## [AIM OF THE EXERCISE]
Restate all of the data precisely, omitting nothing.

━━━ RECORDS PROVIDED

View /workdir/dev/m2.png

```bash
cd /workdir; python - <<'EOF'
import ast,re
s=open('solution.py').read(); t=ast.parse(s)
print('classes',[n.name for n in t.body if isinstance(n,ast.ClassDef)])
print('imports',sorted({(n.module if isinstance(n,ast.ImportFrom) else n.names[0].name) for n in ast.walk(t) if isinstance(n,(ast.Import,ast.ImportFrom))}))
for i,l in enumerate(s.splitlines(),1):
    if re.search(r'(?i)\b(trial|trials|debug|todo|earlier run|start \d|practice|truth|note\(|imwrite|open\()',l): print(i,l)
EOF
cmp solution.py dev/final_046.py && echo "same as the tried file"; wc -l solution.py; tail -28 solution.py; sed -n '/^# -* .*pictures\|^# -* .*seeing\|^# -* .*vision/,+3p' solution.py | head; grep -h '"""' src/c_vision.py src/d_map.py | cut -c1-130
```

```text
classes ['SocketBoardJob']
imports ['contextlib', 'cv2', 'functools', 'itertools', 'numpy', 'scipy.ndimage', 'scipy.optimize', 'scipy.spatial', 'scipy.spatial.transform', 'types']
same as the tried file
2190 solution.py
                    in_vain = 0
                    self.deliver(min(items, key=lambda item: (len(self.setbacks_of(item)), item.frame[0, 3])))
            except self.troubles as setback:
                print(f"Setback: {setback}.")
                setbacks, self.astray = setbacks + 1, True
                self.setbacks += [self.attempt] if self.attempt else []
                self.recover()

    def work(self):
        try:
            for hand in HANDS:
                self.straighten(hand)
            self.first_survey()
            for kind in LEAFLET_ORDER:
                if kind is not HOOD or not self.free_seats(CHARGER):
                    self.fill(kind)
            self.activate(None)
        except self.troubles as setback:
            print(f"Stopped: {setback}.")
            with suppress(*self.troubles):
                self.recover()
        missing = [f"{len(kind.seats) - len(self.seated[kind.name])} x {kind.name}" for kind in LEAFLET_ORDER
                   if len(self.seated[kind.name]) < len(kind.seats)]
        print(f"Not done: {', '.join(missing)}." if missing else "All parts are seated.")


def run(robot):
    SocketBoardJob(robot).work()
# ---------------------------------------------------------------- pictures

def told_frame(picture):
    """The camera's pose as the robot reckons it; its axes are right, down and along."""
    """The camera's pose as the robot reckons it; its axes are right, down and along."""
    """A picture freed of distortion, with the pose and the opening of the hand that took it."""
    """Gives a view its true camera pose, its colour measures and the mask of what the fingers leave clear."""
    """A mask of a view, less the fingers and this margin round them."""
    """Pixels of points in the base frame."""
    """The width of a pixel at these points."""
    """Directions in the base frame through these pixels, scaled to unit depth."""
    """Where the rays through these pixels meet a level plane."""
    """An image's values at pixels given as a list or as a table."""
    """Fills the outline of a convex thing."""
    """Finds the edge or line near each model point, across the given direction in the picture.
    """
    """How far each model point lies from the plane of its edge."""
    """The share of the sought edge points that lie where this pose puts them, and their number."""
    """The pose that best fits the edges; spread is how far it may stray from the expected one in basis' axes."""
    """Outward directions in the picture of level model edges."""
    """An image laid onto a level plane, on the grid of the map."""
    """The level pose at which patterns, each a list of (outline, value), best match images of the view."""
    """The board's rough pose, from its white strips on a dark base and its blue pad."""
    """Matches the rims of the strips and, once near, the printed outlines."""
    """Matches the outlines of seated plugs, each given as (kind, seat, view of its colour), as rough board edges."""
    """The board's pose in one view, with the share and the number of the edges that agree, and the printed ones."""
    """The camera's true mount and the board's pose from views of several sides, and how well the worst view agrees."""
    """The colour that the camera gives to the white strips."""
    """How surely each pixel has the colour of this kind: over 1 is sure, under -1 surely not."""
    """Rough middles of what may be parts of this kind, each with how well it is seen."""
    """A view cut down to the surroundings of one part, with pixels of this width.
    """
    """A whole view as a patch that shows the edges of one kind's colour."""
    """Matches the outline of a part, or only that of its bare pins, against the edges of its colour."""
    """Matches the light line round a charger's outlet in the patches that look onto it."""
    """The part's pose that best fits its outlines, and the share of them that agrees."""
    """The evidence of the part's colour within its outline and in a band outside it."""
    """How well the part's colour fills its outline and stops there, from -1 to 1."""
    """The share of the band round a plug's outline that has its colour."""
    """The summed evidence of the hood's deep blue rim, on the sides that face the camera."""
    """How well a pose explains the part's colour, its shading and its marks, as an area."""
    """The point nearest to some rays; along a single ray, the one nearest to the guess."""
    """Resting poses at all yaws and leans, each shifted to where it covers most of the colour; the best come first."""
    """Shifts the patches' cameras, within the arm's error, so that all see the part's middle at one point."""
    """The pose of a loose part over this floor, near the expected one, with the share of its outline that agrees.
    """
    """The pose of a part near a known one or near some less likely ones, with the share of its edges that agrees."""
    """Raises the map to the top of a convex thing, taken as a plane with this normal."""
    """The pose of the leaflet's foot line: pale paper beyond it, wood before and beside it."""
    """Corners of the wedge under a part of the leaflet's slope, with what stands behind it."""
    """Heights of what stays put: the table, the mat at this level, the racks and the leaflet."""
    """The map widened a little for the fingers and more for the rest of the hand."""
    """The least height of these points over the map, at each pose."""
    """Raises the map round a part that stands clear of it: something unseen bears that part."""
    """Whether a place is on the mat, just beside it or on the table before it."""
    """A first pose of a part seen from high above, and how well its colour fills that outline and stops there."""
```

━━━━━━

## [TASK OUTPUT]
View /workdir/dev/m2.png

```bash
cd /workdir; python - <<'EOF'
import ast,re
s=open('solution.py').read(); t=ast.parse(s)
print('classes',[n.name for n in t.body if isinstance(n,ast.ClassDef)])
print('imports',sorted({(n.module if isinstance(n,ast.ImportFrom) else n.names[0].name) for n in ast.walk(t) if isinstance(n,(ast.Import,ast.ImportFrom))}))
for i,l in enumerate(s.splitlines(),1):
    if re.search(r'(?i)\b(trial|trials|debug|todo|earlier run|start \d|practice|truth|note\(|imwrite|open\()',l): print(i,l)
EOF
cmp solution.py dev/final_046.py && echo "same as the tried file"; wc -l solution.py; tail -28 solution.py; sed -n '/^# -* .*pictures\|^# -* .*seeing\|^# -* .*vision/,+3p' solution.py | head; grep -h '"""' src/c_vision.py src/d_map.py | cut -c1-130
```

```text
classes ['SocketBoardJob']
imports ['contextlib', 'cv2', 'functools', 'itertools', 'numpy', 'scipy.ndimage', 'scipy.optimize', 'scipy.spatial', 'scipy.spatial.transform', 'types']
same as the tried file
2190 solution.py
                    in_vain = 0
                    self.deliver(min(items, key=lambda item: (len(self.setbacks_of(item)), item.frame[0, 3])))
            except self.troubles as setback:
                print(f"Setback: {setback}.")
                setbacks, self.astray = setbacks + 1, True
                self.setbacks += [self.attempt] if self.attempt else []
                self.recover()

    def work(self):
        try:
            for hand in HANDS:
                self.straighten(hand)
            self.first_survey()
            for kind in LEAFLET_ORDER:
                if kind is not HOOD or not self.free_seats(CHARGER):
                    self.fill(kind)
            self.activate(None)
        except self.troubles as setback:
            print(f"Stopped: {setback}.")
            with suppress(*self.troubles):
                self.recover()
        missing = [f"{len(kind.seats) - len(self.seated[kind.name])} x {kind.name}" for kind in LEAFLET_ORDER
                   if len(self.seated[kind.name]) < len(kind.seats)]
        print(f"Not done: {', '.join(missing)}." if missing else "All parts are seated.")


def run(robot):
    SocketBoardJob(robot).work()
# ---------------------------------------------------------------- pictures

def told_frame(picture):
    """The camera's pose as the robot reckons it; its axes are right, down and along."""
    """The camera's pose as the robot reckons it; its axes are right, down and along."""
    """A picture freed of distortion, with the pose and the opening of the hand that took it."""
    """Gives a view its true camera pose, its colour measures and the mask of what the fingers leave clear."""
    """A mask of a view, less the fingers and this margin round them."""
    """Pixels of points in the base frame."""
    """The width of a pixel at these points."""
    """Directions in the base frame through these pixels, scaled to unit depth."""
    """Where the rays through these pixels meet a level plane."""
    """An image's values at pixels given as a list or as a table."""
    """Fills the outline of a convex thing."""
    """Finds the edge or line near each model point, across the given direction in the picture.
    """
    """How far each model point lies from the plane of its edge."""
    """The share of the sought edge points that lie where this pose puts them, and their number."""
    """The pose that best fits the edges; spread is how far it may stray from the expected one in basis' axes."""
    """Outward directions in the picture of level model edges."""
    """An image laid onto a level plane, on the grid of the map."""
    """The level pose at which patterns, each a list of (outline, value), best match images of the view."""
    """The board's rough pose, from its white strips on a dark base and its blue pad."""
    """Matches the rims of the strips and, once near, the printed outlines."""
    """Matches the outlines of seated plugs, each given as (kind, seat, view of its colour), as rough board edges."""
    """The board's pose in one view, with the share and the number of the edges that agree, and the printed ones."""
    """The camera's true mount and the board's pose from views of several sides, and how well the worst view agrees."""
    """The colour that the camera gives to the white strips."""
    """How surely each pixel has the colour of this kind: over 1 is sure, under -1 surely not."""
    """Rough middles of what may be parts of this kind, each with how well it is seen."""
    """A view cut down to the surroundings of one part, with pixels of this width.
    """
    """A whole view as a patch that shows the edges of one kind's colour."""
    """Matches the outline of a part, or only that of its bare pins, against the edges of its colour."""
    """Matches the light line round a charger's outlet in the patches that look onto it."""
    """The part's pose that best fits its outlines, and the share of them that agrees."""
    """The evidence of the part's colour within its outline and in a band outside it."""
    """How well the part's colour fills its outline and stops there, from -1 to 1."""
    """The share of the band round a plug's outline that has its colour."""
    """The summed evidence of the hood's deep blue rim, on the sides that face the camera."""
    """How well a pose explains the part's colour, its shading and its marks, as an area."""
    """The point nearest to some rays; along a single ray, the one nearest to the guess."""
    """Resting poses at all yaws and leans, each shifted to where it covers most of the colour; the best come first."""
    """Shifts the patches' cameras, within the arm's error, so that all see the part's middle at one point."""
    """The pose of a loose part over this floor, near the expected one, with the share of its outline that agrees.
    """
    """The pose of a part near a known one or near some less likely ones, with the share of its edges that agrees."""
    """Raises the map to the top of a convex thing, taken as a plane with this normal."""
    """The pose of the leaflet's foot line: pale paper beyond it, wood before and beside it."""
    """Corners of the wedge under a part of the leaflet's slope, with what stands behind it."""
    """Heights of what stays put: the table, the mat at this level, the racks and the leaflet."""
    """The map widened a little for the fingers and more for the rest of the hand."""
    """The least height of these points over the map, at each pose."""
    """Raises the map round a part that stands clear of it: something unseen bears that part."""
    """Whether a place is on the mat, just beside it or on the table before it."""
    """A first pose of a part seen from high above, and how well its colour fills that outline and stops there."""
```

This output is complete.